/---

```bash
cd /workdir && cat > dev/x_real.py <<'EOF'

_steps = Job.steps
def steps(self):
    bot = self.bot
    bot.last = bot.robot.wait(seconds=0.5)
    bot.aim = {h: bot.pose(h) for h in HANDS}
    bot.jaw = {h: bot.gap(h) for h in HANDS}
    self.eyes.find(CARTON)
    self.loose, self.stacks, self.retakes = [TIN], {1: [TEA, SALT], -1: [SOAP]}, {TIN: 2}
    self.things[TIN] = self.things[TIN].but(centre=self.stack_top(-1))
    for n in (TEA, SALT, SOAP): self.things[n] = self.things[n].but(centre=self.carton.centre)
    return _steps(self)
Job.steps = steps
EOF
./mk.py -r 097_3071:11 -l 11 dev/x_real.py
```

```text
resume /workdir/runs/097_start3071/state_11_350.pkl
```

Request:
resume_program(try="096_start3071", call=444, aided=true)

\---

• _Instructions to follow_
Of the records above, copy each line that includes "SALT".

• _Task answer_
    self.loose, self.stacks, self.retakes = [TIN], {1: [TEA, SALT], -1: [SOAP]}, {TIN: 2}
    for n in (TEA, SALT, SOAP): self.things[n] = self.things[n].but(centre=self.carton.centre)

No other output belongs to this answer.